The U.S. Department of Energy has recognized UCI for surpassing its Better Buildings Challenge goal of improving campus energy efficiency by 20 percent by 2020. UCI is the first educational institution in the nation to meet or exceed this objective, and it did so seven years early – consuming 23 percent less energy in 2013 than in 2008, the base year for its commitment.

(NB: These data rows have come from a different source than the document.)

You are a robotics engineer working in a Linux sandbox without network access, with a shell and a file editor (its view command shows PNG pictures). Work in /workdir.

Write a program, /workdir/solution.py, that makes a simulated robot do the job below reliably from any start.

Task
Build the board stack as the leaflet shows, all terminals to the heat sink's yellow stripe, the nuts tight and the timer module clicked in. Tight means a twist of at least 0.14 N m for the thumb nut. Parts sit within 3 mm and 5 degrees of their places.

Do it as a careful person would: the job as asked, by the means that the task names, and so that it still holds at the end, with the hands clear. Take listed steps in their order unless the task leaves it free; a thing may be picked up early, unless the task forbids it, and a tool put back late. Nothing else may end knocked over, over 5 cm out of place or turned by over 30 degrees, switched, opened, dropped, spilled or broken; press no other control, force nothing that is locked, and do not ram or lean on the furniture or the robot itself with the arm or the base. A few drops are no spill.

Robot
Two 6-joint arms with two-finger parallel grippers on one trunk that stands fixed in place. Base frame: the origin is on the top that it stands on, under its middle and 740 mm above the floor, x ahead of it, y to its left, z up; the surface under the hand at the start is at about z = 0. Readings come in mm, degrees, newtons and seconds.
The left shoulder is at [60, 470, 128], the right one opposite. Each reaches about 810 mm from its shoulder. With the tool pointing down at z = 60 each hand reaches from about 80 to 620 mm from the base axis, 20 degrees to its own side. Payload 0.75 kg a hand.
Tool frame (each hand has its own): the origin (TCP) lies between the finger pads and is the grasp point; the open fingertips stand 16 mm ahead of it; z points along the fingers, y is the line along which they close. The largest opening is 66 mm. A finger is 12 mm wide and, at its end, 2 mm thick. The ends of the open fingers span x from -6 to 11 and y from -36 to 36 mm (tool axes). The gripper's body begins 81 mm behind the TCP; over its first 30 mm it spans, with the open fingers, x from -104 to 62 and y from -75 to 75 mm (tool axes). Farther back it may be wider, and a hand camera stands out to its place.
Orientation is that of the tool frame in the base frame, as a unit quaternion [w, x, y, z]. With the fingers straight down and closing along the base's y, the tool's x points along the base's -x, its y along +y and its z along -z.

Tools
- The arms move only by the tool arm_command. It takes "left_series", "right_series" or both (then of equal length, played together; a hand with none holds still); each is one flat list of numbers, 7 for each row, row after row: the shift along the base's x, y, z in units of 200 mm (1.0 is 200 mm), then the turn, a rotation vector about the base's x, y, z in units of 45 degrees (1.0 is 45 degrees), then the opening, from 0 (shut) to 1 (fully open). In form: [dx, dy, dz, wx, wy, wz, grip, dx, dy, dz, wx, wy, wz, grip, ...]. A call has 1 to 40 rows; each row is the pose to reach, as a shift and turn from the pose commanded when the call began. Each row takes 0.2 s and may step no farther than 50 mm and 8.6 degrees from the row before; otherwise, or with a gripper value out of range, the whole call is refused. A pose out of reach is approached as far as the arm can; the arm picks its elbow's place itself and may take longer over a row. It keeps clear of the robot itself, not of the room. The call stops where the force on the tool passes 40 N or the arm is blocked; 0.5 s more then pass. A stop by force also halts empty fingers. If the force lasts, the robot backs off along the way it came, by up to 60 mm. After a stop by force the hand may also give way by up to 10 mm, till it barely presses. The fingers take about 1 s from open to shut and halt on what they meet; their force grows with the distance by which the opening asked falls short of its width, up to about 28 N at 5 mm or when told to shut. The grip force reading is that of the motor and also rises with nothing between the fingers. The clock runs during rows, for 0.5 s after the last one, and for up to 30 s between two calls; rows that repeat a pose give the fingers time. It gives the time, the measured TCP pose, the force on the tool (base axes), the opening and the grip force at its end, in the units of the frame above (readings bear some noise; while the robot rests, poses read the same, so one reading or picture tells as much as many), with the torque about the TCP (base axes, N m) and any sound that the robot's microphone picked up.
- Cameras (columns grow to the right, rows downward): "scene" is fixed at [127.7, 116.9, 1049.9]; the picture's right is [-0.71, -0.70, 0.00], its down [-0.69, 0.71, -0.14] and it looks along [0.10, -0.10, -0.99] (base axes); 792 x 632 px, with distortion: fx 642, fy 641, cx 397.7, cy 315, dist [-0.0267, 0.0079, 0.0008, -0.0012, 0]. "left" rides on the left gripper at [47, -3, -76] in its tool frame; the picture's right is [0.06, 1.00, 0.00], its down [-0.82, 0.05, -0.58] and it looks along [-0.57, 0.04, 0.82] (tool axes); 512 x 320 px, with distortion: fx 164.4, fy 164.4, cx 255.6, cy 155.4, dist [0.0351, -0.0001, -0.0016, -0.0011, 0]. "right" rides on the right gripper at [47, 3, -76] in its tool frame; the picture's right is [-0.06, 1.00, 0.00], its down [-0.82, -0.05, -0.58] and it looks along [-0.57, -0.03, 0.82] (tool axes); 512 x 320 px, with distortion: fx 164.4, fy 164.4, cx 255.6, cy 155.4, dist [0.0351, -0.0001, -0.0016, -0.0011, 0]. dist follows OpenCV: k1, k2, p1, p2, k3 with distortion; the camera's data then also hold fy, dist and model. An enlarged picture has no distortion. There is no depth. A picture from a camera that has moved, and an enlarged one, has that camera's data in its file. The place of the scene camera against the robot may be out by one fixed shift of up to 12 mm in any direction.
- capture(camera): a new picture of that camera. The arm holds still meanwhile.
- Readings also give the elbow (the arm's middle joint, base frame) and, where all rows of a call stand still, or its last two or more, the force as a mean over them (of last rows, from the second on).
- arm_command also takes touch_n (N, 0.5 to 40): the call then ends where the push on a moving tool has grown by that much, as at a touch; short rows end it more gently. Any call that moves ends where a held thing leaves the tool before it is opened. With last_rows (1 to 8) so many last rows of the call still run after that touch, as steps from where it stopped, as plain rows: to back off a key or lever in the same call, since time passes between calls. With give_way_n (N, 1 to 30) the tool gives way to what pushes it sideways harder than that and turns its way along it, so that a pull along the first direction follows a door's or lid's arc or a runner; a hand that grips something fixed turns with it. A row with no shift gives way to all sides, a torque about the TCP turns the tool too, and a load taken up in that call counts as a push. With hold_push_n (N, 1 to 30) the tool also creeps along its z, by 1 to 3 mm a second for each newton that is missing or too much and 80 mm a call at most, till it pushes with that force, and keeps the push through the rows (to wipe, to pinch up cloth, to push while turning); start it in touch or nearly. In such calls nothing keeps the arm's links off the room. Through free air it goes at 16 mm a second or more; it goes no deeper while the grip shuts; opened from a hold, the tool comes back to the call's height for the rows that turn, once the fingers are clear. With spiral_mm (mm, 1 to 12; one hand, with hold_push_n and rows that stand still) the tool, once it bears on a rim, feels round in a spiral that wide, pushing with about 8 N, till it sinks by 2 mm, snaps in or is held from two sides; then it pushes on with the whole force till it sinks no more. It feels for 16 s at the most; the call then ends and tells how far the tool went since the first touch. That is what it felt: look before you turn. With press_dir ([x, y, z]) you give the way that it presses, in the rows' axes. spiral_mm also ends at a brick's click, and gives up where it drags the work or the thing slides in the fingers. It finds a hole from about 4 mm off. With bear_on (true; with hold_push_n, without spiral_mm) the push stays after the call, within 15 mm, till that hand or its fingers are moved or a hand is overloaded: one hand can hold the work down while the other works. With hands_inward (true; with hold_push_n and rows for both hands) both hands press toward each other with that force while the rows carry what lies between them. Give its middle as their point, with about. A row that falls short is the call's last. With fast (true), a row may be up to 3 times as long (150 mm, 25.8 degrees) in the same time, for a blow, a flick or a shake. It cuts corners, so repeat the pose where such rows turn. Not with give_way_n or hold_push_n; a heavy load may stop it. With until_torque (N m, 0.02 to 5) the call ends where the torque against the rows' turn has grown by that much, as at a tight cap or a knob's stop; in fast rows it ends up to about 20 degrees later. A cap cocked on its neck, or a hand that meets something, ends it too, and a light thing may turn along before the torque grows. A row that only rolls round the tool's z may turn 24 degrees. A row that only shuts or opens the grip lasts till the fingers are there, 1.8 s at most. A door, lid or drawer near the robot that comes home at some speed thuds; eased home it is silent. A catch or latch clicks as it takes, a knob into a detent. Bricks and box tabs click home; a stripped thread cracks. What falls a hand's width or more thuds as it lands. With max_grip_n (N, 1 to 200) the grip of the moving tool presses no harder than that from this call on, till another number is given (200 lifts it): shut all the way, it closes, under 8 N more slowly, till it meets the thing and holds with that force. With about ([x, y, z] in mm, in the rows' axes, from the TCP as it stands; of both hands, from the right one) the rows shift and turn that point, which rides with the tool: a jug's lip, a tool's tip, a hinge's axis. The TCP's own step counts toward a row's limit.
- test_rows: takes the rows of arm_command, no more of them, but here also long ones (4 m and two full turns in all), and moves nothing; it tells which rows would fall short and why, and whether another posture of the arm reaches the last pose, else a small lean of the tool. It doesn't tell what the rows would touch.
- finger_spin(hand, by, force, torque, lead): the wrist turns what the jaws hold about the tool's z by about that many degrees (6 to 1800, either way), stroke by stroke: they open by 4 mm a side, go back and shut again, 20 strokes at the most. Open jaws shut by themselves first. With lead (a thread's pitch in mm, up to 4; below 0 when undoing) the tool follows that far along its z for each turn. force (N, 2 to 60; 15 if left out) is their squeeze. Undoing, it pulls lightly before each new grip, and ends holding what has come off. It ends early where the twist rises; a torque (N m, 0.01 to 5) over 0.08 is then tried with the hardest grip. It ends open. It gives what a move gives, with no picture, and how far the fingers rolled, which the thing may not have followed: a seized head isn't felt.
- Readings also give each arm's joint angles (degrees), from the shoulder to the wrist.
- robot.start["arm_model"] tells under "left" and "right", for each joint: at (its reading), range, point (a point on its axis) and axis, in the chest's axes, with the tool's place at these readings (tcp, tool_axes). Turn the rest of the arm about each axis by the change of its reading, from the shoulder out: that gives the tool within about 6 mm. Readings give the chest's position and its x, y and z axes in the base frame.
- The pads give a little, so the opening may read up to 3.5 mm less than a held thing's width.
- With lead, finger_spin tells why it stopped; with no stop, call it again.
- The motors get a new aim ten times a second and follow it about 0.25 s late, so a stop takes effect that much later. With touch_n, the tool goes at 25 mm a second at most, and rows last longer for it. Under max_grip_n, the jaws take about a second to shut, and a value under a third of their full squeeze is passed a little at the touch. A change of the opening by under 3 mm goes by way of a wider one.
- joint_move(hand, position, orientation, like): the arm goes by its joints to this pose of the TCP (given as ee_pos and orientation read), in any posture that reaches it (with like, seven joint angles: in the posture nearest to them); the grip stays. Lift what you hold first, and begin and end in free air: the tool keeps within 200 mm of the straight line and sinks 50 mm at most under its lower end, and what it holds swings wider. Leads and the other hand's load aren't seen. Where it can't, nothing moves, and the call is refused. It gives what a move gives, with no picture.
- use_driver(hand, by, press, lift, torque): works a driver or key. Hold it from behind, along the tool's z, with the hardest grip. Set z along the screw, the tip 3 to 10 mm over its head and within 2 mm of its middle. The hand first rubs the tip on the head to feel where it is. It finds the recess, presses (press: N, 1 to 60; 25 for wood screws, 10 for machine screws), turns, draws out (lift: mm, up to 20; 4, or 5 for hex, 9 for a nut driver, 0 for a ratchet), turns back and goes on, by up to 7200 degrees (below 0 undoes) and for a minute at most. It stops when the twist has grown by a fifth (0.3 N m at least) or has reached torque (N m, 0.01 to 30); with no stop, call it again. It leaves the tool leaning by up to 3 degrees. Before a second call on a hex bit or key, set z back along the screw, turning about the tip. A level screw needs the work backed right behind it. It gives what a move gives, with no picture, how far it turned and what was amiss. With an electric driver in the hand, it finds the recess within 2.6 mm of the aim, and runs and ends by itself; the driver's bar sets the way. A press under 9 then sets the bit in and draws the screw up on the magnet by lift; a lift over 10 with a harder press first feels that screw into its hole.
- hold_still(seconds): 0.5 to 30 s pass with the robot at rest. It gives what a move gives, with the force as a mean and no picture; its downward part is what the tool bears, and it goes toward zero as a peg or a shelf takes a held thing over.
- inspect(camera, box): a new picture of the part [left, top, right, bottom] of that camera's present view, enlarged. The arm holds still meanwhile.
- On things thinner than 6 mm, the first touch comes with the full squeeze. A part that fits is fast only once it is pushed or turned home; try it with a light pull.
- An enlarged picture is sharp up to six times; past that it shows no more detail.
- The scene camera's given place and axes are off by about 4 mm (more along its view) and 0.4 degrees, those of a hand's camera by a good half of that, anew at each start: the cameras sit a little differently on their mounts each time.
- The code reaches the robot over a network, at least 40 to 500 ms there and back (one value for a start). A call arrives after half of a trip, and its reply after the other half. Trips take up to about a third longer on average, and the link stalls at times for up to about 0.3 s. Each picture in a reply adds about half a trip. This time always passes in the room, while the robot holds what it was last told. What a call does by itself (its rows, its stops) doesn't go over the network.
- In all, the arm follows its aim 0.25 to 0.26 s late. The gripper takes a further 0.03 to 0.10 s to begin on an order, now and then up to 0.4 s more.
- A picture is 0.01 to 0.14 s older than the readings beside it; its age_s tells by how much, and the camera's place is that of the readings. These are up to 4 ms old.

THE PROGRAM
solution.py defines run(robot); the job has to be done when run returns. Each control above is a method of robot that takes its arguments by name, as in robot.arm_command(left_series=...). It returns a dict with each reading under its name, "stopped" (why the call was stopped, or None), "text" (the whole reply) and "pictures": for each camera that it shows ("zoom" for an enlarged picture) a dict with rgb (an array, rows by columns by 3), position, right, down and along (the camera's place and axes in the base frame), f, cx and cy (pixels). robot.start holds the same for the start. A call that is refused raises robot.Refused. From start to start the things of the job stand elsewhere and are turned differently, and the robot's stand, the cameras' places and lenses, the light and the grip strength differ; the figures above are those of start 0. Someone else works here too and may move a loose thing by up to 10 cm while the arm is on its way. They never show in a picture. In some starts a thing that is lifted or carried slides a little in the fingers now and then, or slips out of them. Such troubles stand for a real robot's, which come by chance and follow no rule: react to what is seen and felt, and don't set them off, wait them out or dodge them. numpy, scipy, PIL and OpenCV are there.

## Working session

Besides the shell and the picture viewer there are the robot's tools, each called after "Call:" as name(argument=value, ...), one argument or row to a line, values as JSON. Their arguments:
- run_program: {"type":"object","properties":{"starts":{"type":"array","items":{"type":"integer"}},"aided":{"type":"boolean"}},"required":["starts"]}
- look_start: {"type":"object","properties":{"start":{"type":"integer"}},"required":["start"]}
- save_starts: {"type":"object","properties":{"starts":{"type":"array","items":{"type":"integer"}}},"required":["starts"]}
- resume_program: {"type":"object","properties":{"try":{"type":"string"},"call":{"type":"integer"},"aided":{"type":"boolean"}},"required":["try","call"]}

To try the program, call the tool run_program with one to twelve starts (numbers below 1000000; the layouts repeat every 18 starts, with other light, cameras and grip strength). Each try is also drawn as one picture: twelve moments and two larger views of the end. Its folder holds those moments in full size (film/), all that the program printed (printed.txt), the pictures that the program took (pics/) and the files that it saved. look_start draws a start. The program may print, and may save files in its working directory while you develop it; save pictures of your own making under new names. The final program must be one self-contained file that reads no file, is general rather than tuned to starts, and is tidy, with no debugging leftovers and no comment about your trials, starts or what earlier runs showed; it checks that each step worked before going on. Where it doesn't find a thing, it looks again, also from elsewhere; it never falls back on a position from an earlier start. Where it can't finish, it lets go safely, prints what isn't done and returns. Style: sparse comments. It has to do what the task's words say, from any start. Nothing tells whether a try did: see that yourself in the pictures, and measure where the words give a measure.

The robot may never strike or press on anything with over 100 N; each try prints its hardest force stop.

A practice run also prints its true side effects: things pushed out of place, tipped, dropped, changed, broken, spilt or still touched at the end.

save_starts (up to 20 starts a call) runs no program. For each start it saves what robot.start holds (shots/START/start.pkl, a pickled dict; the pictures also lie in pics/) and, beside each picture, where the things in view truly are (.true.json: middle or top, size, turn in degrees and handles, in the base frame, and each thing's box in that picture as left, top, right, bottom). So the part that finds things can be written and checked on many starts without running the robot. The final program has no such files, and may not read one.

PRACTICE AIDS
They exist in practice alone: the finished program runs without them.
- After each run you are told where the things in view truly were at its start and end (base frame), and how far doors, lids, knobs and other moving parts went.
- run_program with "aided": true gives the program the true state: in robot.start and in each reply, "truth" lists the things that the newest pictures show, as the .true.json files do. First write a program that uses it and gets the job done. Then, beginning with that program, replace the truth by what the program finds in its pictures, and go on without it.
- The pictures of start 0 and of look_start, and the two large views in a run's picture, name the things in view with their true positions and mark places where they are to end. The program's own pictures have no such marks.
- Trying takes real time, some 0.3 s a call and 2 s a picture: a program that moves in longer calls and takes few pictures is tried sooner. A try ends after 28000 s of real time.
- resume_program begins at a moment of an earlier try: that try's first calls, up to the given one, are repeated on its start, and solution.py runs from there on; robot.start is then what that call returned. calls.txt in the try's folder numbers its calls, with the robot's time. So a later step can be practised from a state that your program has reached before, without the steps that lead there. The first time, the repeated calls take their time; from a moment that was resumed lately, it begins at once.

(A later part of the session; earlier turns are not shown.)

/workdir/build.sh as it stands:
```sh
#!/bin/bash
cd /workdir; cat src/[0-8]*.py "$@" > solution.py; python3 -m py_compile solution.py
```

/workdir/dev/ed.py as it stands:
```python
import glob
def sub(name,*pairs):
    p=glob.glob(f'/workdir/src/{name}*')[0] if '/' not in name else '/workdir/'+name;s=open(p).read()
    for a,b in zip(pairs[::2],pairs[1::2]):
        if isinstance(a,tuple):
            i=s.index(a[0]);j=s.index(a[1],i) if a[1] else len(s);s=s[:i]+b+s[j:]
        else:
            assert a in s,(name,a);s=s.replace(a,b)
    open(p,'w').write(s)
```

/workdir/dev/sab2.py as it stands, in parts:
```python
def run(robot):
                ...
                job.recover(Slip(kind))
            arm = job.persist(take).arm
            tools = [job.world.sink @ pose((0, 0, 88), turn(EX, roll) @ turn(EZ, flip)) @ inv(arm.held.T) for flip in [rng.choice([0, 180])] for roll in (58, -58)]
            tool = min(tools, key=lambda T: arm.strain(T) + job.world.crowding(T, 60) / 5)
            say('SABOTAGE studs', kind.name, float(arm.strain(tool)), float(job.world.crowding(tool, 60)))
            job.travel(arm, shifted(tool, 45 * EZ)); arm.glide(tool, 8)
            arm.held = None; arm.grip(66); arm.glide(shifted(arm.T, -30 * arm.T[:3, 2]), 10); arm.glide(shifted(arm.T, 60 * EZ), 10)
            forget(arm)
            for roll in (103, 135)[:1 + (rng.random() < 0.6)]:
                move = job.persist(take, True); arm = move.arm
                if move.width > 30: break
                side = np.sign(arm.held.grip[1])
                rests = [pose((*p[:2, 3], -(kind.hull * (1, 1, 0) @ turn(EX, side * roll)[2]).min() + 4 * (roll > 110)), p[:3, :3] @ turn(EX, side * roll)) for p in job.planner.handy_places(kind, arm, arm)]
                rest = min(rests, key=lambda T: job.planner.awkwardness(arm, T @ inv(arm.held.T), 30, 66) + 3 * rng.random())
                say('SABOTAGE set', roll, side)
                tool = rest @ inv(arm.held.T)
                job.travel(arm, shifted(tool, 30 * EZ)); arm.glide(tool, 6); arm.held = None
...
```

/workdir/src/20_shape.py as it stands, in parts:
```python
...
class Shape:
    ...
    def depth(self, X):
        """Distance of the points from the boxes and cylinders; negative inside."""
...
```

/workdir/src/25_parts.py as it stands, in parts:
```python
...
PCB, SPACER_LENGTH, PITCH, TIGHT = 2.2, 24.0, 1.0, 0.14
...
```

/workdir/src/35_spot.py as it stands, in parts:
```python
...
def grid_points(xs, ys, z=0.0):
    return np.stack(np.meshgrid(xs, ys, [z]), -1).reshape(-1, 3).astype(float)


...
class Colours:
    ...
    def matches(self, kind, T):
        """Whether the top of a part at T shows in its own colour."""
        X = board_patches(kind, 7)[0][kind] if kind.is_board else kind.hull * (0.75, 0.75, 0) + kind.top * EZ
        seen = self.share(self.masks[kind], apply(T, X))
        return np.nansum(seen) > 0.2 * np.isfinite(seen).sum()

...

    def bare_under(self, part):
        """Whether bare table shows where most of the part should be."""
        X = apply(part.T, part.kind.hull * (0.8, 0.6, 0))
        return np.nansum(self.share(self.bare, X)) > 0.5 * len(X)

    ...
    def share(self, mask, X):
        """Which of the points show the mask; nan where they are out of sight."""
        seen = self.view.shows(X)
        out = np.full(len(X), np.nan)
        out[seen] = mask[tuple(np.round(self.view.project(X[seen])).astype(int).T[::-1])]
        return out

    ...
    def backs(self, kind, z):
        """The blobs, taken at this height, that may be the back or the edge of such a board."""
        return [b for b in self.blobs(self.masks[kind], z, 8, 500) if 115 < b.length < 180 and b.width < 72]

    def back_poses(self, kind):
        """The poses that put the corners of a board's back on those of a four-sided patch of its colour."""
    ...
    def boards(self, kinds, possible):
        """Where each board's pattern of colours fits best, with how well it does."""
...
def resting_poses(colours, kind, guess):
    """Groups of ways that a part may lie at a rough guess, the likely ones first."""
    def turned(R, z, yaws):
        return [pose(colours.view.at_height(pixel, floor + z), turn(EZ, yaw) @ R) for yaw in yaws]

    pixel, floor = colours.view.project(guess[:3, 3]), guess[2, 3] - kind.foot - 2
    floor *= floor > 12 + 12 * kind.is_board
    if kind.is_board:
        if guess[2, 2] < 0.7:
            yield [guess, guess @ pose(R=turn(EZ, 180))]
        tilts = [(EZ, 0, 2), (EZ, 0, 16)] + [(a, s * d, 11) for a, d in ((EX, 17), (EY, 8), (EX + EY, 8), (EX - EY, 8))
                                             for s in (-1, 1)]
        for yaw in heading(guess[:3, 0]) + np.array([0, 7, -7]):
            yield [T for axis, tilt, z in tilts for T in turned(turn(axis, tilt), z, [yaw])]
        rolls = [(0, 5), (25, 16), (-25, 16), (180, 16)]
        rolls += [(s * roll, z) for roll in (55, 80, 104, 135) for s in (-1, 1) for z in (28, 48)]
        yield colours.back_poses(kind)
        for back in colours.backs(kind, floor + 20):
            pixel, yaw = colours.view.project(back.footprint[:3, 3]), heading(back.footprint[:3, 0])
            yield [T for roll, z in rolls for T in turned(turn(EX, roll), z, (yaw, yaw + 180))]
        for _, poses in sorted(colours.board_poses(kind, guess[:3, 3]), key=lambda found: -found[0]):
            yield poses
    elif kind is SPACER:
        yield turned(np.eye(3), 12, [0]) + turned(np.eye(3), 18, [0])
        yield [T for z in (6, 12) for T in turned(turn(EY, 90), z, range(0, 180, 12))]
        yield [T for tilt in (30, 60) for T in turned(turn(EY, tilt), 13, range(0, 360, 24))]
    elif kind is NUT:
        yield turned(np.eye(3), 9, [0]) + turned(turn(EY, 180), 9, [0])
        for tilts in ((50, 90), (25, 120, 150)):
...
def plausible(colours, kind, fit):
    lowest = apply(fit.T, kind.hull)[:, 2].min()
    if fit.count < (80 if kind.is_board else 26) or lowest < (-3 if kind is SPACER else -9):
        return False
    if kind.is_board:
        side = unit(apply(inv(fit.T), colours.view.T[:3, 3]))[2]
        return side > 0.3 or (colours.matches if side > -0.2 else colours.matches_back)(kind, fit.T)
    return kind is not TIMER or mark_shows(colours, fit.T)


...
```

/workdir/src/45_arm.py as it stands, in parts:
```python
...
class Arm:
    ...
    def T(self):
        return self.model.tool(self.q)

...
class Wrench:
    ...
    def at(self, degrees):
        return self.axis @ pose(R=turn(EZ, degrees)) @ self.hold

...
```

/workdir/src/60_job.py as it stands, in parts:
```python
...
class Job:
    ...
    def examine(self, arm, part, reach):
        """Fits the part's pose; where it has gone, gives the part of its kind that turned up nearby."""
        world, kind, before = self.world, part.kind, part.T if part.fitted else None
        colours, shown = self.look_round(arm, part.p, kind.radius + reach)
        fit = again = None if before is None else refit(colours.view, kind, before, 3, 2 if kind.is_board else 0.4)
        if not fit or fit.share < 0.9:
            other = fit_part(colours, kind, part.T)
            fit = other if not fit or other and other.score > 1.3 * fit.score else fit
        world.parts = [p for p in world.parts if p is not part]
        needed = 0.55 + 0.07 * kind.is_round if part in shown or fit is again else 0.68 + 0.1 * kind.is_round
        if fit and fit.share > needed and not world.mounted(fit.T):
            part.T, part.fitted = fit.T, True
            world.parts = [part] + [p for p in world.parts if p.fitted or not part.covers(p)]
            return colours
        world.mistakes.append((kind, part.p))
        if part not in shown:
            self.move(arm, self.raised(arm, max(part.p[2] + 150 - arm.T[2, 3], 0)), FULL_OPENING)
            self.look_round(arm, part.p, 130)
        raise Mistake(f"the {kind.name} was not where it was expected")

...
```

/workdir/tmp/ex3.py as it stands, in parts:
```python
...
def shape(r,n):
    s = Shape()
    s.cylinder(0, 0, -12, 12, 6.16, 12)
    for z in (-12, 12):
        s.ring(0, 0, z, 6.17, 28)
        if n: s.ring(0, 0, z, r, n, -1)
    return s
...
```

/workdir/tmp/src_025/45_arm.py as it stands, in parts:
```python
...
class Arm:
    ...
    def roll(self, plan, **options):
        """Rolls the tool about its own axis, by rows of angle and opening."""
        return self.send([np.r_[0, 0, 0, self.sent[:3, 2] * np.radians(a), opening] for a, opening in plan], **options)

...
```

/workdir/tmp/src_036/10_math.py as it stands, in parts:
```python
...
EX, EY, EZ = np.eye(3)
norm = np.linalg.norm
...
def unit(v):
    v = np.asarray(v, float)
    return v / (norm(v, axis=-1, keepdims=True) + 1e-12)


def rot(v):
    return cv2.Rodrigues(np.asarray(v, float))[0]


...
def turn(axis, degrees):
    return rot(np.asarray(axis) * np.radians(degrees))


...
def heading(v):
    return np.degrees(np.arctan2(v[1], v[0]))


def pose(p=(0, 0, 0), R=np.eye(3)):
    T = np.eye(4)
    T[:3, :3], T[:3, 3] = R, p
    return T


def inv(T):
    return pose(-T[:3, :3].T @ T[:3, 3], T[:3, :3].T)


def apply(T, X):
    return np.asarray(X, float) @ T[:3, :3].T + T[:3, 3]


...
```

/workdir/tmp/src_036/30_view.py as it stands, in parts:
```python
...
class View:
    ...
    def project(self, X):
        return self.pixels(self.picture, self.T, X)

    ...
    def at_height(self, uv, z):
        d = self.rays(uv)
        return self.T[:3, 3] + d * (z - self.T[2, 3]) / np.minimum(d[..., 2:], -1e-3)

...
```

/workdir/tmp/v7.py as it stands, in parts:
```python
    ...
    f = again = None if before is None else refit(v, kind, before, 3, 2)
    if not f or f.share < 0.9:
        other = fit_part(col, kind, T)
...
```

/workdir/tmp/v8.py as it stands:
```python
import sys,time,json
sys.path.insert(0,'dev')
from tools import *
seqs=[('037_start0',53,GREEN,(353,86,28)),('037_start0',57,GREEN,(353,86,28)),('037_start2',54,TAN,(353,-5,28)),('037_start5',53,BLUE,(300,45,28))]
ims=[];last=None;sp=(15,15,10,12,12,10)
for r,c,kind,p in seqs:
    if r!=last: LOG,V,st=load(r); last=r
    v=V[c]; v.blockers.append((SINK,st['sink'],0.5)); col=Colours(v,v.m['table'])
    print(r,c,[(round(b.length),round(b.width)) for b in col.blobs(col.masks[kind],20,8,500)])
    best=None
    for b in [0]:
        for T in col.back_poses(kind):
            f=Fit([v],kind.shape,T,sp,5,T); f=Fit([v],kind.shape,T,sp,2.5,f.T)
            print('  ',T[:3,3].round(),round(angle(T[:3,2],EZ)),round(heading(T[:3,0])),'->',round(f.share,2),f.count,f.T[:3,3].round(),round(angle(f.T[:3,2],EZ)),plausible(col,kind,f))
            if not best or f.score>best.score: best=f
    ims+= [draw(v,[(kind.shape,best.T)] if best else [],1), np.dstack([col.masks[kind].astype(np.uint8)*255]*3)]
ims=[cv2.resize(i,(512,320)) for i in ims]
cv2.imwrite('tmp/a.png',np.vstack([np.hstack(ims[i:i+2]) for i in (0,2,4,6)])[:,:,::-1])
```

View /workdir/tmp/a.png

The U.S. Environmental Protection Agency recognized UCI with a 2014 Climate Leadership Award for Organizational Leadership for reducing carbon pollution and addressing climate change. The award also recognizes UCI for its Smart Labs Initiative, which safely reduces energy use in new and retrofitted research laboratories by an average of 60 percent as well as the establishment of on-site renewable energy systems. UCI’s Smart Labs program received California’s highest environmental honor, the Governor’s Environmental and Economic Leadership Award, in 2013.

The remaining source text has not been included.